January 07, 2023
KARACHI: Surge in the prices of chicken, rice, and wheat flour pushed weekly inflation up 1.09% during the seven-day period that ended January 5 (Thursday).
Annualised inflation hiked by 30.60%, increasing the worries of low and middle-income groups, who might soon lose their spending capacity for even essential commodities, the data released by the Pakistan Bureau of Statistics (PBS) on Friday showed.
The PBS data attributed the WoW increase in sensitive price indicator (SPI) to the rise in the prices of chicken (16.09 %), broken rice basmati (5.16%), wheat flour (4.87%), rice irri-6/9 (3.45%), bananas (2.97%), onions (2.65%), bread (1.24%), salt powdered (1.07%) and pulse moong (1.02%).
On the other hand, the decrease was observed in the prices of potatoes (4.61%), eggs (1.31%), tomatoes (1.17%), LPG (0.85%), vegetable ghee 2.5kg (0.71%), cooking oil 5 litre (0.32%), sugar (0.24%), vegetable ghee 1kg (0.11%) and pulse masoor (0.05%).
Commenting on the weekly data, Ismail Iqbal Securities analyst, Fahad Rauf, said SPI increased mainly due to an increase in chicken and wheat prices.

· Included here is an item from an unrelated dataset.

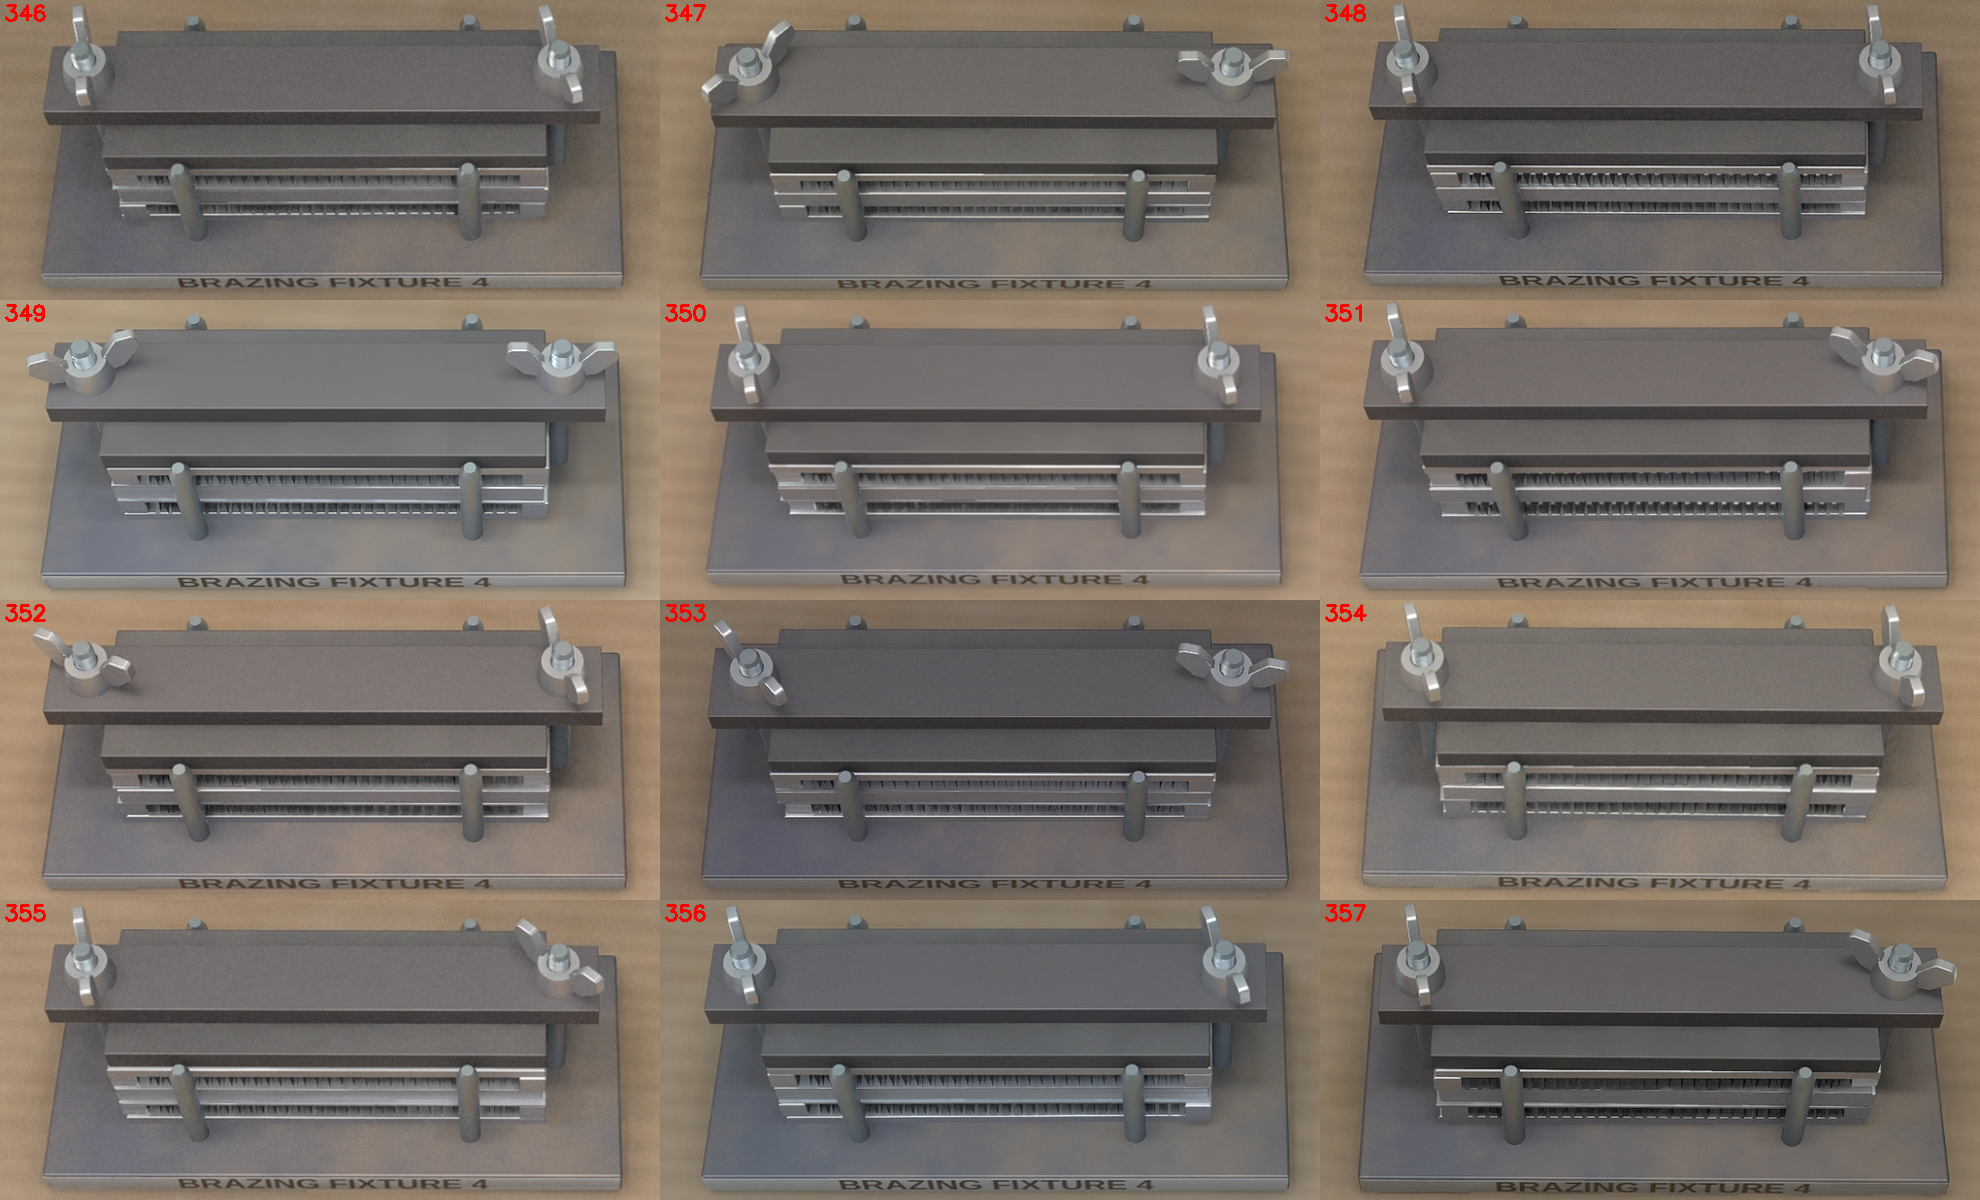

Chicken price has been increasing due to a shortage of soybean feed, whereas the price of wheat was on the higher side because of the support price disparity between Sindh and Punjab, which also resulted in a shortage of grain at wheat flour mills.
“We estimate January 2023 CPI (consumer price index) at 27% vs 24.5% in December 2022. We have assumed a further Rs100/kg increase in chicken prices,” Rauf noted.
The price of a 20kg wheat flour bag has been on an upwards trajectory since the week-ended November 24, 2022 when it was Rs1,509.83/bag. In the weeks since then 20kg wheat flour price has jumped up by Rs187.79/20kg bag on average to stand at Rs1,697.62/bag.
During the same week last year, the price was Rs1,167.96/20kg bag as per the PBS data. This shows that the average price of a wheat flour bag weighing 20kg has increased by Rs529.66 for consumers.
However, on a year-on-year basis, this shows a 45.35% hike in the price of the essential commodity.
The PBS data attributes different weightages to the commodities in the SPI basket.
For the group with the lowest spending capacity, wheat flour holds a weightage of 6.1372%, whereas for the combined group the weightage stands at 3.9725%.
Other commodities with the highest weights for the lowest quintile include milk (17.5449%), electricity (8.3627%), sugar (5.1148%), firewood (5.0183%), long cloth (4.2221%), and vegetable ghee (3.2833%).
Among these, prices of milk and firewood increased; sugar and vegetable ghee declined, whereas the price of electricity and long cloth remained the same.
For the groups spending up to Rs17,732; Rs17,733-22,888; Rs22,889-29,517; Rs29,518-44,175; and above Rs44,175; YoY SPI increased 29.60, 30.06, 31.88, 32.92, and 30.59%, respectively.
The SPI was recorded at 219.56 points against 217.20 points registered last week and 168.12 points recorded during the week ended January 1, 2022.